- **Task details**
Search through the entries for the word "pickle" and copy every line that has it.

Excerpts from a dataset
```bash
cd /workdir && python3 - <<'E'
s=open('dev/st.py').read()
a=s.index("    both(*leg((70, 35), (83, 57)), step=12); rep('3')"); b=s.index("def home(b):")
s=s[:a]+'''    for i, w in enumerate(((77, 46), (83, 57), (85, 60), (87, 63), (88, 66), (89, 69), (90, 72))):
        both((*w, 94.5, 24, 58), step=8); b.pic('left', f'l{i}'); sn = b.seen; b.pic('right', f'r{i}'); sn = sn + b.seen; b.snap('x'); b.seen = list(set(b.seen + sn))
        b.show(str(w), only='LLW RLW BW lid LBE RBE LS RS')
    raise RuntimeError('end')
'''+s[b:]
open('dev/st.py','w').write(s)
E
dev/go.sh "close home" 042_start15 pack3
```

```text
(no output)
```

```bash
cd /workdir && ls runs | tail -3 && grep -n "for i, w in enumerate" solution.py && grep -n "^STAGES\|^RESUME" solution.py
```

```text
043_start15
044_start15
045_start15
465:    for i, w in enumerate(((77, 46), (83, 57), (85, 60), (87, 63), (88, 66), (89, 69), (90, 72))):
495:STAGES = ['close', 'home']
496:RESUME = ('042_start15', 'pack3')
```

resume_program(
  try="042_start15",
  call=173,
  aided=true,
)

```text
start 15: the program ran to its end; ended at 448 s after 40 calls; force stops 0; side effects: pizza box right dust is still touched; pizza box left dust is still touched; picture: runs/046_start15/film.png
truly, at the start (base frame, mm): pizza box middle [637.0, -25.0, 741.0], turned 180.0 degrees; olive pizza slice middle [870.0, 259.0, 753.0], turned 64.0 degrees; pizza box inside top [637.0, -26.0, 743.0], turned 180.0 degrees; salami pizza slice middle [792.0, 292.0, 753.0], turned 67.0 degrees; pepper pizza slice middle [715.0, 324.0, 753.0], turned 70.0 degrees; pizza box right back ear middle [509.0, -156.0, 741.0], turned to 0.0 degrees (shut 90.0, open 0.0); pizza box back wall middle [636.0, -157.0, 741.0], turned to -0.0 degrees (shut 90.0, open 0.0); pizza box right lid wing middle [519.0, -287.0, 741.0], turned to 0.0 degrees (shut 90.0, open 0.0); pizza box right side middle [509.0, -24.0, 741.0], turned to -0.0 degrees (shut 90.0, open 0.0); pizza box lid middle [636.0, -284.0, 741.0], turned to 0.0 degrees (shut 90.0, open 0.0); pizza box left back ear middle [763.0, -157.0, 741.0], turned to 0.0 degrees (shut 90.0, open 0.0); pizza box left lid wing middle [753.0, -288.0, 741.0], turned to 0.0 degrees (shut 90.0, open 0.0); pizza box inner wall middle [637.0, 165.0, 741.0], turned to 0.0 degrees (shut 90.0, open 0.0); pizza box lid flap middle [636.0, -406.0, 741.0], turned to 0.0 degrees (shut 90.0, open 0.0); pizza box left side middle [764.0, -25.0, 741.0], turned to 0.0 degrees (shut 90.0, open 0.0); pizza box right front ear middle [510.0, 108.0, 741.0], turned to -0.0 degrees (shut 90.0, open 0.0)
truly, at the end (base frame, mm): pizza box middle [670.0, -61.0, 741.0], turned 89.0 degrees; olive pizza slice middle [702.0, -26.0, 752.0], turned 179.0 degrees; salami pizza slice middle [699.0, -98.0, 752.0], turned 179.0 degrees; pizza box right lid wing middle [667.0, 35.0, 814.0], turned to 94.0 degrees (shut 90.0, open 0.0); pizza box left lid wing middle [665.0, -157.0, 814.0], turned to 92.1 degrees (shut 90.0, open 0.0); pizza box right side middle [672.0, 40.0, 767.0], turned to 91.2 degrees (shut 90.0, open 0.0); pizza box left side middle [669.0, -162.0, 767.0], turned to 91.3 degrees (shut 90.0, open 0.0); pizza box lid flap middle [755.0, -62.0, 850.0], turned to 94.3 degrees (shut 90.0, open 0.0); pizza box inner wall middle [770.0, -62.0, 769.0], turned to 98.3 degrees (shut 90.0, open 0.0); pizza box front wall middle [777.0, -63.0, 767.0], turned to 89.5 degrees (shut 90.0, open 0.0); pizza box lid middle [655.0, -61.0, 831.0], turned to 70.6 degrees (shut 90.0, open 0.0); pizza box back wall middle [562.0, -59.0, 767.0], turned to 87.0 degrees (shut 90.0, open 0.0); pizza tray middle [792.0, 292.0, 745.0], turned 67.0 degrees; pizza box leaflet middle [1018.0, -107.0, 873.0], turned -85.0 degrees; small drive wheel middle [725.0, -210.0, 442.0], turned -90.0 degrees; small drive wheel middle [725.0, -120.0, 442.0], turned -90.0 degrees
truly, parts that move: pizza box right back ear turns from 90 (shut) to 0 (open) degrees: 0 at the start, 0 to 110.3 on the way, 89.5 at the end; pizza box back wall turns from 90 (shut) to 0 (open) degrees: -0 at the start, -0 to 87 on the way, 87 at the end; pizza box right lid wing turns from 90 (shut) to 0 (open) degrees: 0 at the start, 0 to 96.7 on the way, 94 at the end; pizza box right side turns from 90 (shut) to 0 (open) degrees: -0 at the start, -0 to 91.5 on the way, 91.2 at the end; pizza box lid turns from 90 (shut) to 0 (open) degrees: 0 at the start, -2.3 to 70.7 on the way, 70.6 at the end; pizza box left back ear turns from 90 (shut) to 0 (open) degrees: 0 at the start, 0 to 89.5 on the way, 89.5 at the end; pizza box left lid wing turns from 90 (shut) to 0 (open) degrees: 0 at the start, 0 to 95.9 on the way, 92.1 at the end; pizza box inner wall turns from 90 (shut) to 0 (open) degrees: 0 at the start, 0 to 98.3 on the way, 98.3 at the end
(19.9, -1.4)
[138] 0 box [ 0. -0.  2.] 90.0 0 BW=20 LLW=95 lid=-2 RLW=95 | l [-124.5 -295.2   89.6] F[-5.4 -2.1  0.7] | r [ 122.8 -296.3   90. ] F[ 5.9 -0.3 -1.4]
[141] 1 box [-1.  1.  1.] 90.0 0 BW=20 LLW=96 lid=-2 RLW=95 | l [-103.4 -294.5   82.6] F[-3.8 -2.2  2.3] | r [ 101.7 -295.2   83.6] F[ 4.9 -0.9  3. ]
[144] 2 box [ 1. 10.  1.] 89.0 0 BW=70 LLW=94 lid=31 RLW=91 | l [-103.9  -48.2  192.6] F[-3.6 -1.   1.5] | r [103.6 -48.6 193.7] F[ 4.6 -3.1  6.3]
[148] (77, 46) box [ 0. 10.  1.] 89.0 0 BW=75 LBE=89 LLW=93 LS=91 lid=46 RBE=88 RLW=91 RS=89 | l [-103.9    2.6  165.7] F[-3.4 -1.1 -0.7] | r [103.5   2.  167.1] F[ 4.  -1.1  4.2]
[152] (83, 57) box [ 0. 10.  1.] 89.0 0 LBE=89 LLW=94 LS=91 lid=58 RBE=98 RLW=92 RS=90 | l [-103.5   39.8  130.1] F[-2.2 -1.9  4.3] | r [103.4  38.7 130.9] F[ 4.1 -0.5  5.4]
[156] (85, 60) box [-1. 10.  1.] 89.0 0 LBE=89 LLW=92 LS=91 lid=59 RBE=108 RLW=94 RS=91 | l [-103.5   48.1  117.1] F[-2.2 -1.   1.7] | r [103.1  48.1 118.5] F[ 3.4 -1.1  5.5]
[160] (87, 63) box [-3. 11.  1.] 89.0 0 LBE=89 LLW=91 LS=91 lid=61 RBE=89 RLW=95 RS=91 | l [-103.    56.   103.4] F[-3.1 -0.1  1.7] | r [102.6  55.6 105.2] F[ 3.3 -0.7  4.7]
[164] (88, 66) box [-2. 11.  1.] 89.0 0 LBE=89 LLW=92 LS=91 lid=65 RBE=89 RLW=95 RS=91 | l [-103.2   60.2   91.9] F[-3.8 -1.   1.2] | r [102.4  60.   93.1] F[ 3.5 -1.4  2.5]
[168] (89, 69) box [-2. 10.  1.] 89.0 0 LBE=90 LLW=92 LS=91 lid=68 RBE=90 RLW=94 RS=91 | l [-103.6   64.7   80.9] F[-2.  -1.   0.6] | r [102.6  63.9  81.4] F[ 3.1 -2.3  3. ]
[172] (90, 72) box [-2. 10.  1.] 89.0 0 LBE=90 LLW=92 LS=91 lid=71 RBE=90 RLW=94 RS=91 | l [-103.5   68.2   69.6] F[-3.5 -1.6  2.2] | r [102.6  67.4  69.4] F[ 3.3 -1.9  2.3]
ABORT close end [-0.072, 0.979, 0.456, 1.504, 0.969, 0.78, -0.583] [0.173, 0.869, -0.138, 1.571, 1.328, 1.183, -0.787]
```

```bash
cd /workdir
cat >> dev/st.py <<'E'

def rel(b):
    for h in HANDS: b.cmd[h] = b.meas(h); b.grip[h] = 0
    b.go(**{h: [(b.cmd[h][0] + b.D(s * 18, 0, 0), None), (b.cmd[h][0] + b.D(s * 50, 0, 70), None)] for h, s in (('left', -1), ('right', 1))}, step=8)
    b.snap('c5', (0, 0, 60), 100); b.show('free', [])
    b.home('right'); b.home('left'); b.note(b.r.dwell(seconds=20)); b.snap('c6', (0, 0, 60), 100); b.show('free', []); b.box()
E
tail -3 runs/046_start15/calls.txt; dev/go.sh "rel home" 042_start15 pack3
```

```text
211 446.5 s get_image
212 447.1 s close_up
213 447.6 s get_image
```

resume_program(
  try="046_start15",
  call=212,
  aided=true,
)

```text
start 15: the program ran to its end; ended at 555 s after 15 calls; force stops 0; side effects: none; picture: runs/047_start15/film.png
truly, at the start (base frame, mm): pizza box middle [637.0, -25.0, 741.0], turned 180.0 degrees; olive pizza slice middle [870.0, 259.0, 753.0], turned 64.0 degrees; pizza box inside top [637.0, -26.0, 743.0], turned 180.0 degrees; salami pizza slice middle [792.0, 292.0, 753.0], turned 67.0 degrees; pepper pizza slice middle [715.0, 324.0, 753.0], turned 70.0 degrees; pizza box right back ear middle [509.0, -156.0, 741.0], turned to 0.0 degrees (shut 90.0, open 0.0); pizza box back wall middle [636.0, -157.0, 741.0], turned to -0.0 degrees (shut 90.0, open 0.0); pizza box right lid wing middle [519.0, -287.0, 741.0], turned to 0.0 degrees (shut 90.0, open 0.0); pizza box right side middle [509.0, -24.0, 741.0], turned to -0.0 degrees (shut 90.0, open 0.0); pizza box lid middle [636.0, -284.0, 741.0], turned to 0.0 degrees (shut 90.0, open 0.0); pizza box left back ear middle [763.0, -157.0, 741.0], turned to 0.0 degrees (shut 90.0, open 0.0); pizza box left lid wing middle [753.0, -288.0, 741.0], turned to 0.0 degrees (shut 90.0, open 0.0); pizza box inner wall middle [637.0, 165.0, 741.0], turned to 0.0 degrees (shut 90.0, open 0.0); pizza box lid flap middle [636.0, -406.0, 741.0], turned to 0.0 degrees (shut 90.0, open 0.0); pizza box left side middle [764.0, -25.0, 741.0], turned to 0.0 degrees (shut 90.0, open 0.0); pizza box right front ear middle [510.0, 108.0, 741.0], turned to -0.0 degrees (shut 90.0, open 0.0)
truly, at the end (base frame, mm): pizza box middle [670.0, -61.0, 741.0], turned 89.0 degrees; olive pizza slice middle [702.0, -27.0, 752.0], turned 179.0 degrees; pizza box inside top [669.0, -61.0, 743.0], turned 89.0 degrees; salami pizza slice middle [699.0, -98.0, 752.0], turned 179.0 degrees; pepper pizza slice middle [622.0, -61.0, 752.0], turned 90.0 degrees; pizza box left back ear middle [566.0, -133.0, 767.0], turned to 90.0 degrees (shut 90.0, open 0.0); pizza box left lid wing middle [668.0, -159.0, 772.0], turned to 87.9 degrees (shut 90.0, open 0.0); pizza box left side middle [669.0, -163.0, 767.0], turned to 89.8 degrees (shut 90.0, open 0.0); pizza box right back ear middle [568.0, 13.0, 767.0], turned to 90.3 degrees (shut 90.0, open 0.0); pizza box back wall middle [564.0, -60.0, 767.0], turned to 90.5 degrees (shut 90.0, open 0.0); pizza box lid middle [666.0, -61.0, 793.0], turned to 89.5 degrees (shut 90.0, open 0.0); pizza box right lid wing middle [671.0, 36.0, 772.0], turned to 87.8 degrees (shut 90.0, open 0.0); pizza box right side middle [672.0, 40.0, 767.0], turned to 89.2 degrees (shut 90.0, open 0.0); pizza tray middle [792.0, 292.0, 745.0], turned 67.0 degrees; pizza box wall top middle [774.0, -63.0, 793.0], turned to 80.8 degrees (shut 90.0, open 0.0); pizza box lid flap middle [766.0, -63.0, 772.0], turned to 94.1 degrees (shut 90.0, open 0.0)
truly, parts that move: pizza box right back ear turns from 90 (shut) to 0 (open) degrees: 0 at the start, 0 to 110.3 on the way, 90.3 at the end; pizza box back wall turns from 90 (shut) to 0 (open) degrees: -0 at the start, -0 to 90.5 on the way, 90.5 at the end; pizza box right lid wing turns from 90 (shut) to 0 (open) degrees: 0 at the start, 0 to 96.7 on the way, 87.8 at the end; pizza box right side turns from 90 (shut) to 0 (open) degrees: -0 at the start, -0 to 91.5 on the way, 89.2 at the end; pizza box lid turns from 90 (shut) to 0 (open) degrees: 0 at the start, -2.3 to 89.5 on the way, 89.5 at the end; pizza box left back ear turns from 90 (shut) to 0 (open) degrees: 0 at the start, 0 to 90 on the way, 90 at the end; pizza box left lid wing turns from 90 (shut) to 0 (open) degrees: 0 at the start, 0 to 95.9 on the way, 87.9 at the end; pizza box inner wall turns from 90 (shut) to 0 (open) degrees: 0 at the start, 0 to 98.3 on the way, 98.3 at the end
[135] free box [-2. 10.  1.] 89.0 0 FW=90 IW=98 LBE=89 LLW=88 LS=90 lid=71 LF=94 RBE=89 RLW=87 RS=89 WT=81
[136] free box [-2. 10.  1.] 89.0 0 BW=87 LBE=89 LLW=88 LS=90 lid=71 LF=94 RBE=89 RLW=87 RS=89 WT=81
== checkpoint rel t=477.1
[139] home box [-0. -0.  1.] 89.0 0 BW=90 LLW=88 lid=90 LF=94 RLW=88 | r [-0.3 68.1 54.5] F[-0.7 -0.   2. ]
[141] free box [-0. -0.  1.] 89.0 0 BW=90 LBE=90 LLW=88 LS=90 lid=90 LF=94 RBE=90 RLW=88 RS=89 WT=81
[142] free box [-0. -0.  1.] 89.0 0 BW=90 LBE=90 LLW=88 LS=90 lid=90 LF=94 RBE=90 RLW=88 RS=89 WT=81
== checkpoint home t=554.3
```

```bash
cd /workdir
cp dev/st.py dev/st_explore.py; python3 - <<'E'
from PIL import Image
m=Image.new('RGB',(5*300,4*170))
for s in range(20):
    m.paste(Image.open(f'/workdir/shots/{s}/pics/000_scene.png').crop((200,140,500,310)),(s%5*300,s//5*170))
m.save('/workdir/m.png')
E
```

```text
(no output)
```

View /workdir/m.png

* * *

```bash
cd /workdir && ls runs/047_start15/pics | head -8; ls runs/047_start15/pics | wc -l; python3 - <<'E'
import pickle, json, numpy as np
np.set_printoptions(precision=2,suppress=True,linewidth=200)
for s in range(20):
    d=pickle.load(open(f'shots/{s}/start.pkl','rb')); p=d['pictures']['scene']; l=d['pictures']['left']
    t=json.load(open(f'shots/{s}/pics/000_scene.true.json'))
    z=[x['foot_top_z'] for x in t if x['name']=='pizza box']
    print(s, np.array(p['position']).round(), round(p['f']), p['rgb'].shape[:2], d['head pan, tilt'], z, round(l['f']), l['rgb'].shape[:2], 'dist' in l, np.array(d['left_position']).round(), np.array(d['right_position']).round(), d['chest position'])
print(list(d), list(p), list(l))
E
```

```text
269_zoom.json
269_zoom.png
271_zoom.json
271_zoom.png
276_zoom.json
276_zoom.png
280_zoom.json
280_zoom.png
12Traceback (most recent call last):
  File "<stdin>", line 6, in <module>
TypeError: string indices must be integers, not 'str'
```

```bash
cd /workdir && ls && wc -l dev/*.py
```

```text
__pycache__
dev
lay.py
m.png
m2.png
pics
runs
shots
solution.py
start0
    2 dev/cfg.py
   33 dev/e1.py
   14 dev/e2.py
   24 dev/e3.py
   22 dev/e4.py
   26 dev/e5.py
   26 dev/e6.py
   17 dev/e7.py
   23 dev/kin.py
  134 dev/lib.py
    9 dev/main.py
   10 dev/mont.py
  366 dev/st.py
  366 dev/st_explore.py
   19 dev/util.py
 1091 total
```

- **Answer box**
import pickle, json, numpy as np
    d=pickle.load(open(f'shots/{s}/start.pkl','rb')); p=d['pictures']['scene']; l=d['pictures']['left']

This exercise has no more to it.